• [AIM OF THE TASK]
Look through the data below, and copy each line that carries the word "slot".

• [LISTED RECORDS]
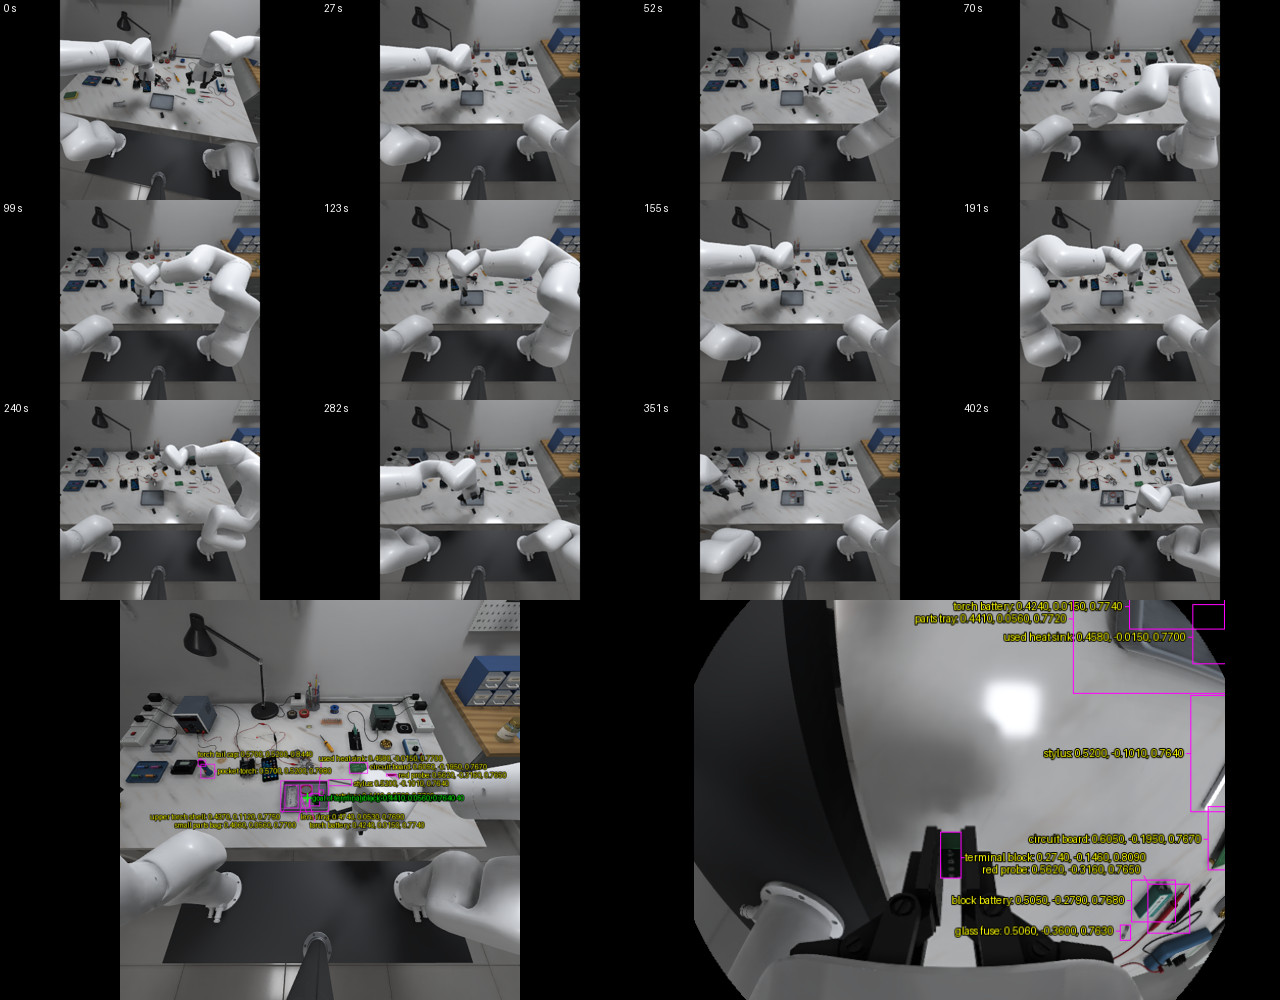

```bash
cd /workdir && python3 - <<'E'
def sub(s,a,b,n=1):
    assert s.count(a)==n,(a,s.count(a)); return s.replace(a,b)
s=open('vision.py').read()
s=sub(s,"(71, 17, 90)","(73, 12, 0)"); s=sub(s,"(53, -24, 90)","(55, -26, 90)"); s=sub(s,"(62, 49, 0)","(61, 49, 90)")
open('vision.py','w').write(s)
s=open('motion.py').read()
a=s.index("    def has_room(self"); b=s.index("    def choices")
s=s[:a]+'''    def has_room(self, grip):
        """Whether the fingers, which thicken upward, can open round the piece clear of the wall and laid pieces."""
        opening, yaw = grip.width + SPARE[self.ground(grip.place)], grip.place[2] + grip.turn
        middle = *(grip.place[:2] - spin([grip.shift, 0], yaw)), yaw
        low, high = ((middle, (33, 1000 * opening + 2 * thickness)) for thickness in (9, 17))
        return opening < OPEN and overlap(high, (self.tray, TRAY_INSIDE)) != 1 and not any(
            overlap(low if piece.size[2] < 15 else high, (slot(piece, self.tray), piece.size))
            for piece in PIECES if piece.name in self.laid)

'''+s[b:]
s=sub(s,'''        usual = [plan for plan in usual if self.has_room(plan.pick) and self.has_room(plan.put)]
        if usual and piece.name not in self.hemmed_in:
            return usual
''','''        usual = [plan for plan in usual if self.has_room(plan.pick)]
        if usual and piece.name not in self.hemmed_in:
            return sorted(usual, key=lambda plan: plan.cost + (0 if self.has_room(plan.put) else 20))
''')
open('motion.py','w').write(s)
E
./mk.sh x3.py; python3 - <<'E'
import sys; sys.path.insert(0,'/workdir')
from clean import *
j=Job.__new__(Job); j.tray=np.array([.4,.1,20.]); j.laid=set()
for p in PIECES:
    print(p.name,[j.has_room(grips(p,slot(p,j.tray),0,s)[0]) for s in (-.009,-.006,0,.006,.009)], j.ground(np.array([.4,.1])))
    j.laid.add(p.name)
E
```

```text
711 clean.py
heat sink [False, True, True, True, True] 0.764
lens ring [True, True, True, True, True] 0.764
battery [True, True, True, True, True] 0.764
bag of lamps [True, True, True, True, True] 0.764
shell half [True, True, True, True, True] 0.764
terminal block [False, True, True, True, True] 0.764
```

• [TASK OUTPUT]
            overlap(low if piece.size[2] < 15 else high, (slot(piece, self.tray), piece.size))
    print(p.name,[j.has_room(grips(p,slot(p,j.tray),0,s)[0]) for s in (-.009,-.006,0,.006,.009)], j.ground(np.array([.4,.1])))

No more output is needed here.